ついこの間始めたばかりだと思っていたこの会社も、干支で言うとひと回りを越えて、15年目に突入してしまった。その間には、コロナ禍や事務所の引っ越しも含めていろいろなこともあったかな。そんなことを思うと、まあ、よくここまで持っているかなというところだろうか。

 今年に入って、いろいろ周辺のモノを整理していて、断捨離を進めているのだけれども、そうした中で、時に作業が止まってしまうものにいくつか出くわす。

 そういえば、この前は懐かしいビデオソフトなんかも、しばらく奥まったところに眠っていたものが出てきた。ボクのこの世界でのデビュー作と言ってもいい、“Number VIDEO”のVHSが出てきたりしてね…。残念ながら、いつの間にかVHSのビデオデッキそのものを処分してしまったので、見られないのだけれども、これだけはどうしても捨てることが出来なかった。

 初めて、自分の名前がクレジットとして画面に乗った時の喜び、その思いは忘れてはいけないと思う。もちろん、初めて自分の著書が本屋に積まれた時の喜びも同じではあるけれども…。

 アナログ時代の名残の小型のカセットも出てきた。それで収録されたテープなんかも出てきたのだけれども、「何だろう?」と思って聞いてしまうと、もうアキマヘン。
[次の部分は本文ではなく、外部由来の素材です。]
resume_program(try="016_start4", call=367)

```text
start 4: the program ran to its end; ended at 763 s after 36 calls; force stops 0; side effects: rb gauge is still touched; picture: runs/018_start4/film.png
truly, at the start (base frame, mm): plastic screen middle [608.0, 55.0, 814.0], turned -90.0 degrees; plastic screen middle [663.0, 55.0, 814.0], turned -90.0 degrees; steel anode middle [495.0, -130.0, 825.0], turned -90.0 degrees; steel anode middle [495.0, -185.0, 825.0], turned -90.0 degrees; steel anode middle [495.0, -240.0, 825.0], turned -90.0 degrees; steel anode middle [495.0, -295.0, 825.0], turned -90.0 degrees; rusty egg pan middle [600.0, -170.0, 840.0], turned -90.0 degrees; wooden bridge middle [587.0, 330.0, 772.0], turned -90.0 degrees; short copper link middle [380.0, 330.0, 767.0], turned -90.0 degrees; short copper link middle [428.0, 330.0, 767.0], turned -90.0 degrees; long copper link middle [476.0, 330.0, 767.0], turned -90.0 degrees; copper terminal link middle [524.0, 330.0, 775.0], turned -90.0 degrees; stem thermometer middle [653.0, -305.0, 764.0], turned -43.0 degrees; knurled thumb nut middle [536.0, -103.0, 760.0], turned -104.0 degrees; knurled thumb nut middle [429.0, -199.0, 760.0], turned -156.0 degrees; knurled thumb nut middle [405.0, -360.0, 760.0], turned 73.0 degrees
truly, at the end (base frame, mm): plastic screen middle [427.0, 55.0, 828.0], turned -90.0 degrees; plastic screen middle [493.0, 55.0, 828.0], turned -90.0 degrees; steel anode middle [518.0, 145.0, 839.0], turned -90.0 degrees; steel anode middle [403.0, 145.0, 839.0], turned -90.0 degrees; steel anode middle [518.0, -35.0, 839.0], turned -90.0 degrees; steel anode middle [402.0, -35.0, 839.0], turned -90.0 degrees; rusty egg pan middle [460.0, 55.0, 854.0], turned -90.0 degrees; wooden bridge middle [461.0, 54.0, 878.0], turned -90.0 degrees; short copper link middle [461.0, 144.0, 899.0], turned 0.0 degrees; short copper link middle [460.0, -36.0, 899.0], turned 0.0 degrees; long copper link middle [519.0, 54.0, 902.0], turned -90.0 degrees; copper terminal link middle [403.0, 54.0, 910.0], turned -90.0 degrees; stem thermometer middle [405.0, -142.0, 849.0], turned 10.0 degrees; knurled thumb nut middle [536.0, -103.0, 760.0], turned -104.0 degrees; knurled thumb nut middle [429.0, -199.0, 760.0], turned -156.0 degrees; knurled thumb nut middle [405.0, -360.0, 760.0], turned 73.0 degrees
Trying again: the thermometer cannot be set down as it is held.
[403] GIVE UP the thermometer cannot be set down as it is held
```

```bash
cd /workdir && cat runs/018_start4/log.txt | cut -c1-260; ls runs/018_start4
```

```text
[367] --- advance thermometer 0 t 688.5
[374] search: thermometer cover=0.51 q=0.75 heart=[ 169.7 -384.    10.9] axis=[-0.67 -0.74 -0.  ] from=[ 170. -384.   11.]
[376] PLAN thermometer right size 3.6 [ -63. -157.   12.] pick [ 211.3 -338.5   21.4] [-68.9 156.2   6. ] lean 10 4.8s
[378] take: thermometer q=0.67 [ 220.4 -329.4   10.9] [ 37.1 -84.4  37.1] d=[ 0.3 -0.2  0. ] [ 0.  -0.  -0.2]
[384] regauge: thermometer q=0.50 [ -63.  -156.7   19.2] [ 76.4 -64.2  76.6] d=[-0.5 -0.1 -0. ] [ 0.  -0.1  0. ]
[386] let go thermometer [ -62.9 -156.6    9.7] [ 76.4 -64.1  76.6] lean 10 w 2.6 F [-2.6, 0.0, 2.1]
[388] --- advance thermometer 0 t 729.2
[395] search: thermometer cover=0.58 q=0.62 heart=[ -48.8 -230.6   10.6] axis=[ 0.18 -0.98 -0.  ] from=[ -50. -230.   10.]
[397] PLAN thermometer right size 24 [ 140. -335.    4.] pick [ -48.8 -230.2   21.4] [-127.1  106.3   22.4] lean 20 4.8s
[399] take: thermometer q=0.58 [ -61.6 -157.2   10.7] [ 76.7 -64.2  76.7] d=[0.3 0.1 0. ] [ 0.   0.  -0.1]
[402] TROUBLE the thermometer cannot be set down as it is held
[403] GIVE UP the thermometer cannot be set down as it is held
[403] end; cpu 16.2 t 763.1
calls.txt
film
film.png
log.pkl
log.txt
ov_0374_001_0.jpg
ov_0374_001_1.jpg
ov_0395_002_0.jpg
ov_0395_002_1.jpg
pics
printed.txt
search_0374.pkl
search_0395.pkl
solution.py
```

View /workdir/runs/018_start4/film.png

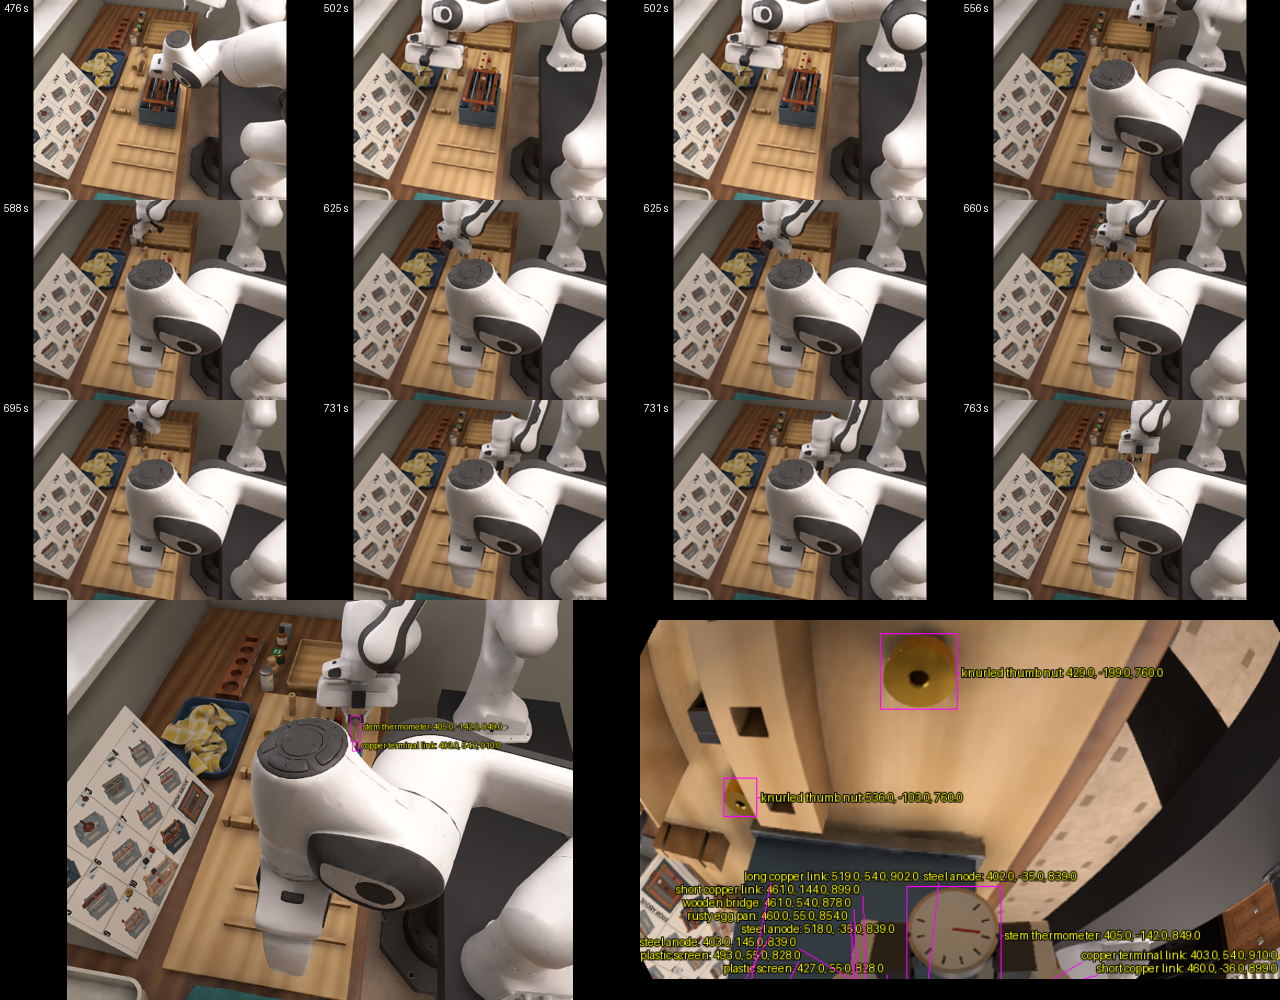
一つは、「アンチ巨人❢快楽読本」(1999年双葉社・刊)の時の「アンチ巨人、勝手座談会。中日ファン、吠える」というヤツだった。当時は両国にあった中日ファンのオヤジの店で、呑みながら愛知県出身で中日ファンの漫画家・高信太郎さんやマスコミドラゴンズ会(通称マスドラ会)の事務局長のオヤジとボクが、そこの店主も交えて、勝手気ままにはしゃぎまくって楽しんでいるものだった。

 ただ、それが面白いでいかんがや。丁度、その頃は、読売巨人は長嶋茂雄監督の第二次政権で、それこそ各チームの四番打者コレクションの最盛期でもあった時代だ。そのことに腹を立てまくっている高さんたちが言いたい放題だったからなぁ。

 

 しかも、それをそのまま掲載して、そんな本が結構売れたでいかんがや。と言うか、それで、共鳴してくれた人たちがおったりしたからねぇ。版元の双葉社にいろんな激励のハガキが来たりして、それに図に乗って、まさにやりたい放題みたいな感じでやっとった時のモノだったということである。

 そのカセットが、電池入れて回してみたら聴けるもんだで、聞いちゃうがね。

 また、マイクロカセットなんかも出てきて、これは何かいなぁと思って聞いてみたら、我がつたない初講演だったりして、赤面の思いを感じつつも、それはそれで懐かしいかなぁと思ったり、20年以上も前の、まだ手探りみたいにしてやっていた時代のモノが出てきたのだ。今になってみれば、そうしたアナログ時代の最後の産物なのかもしれんなぁとという遺物も大事だなぁと、思ったりもしていた。

 こうやって、自分の周辺のモノを片付けていくということは、自分の周りを身軽にしていくことではあるのだけれども、もう一つの側面としては、自分の歩みを振り返るということにもなるんだなぁという側面もあると感じた。そして、それが原点回帰ではないけれども、その時の自分のパッション(情熱)を掘り起こすことにもなるのではないかと、そんな気もしている。

 今は、座談会なんかも、ICレコーダーで拾って行って、その方が性能も良かったり、巻き戻しの聞き直しの確認なんかもスピーディーなんだけれども、アナログのカセット時代もそれはそれでよかったような気もする。

 また、かつての自分の作品を見つけたことで、今の自分の励みにもしていきたい。

 いろんな断捨離をしながら、そんな思いにもなれたことは、悪いことではなかったと今さらながら思っている。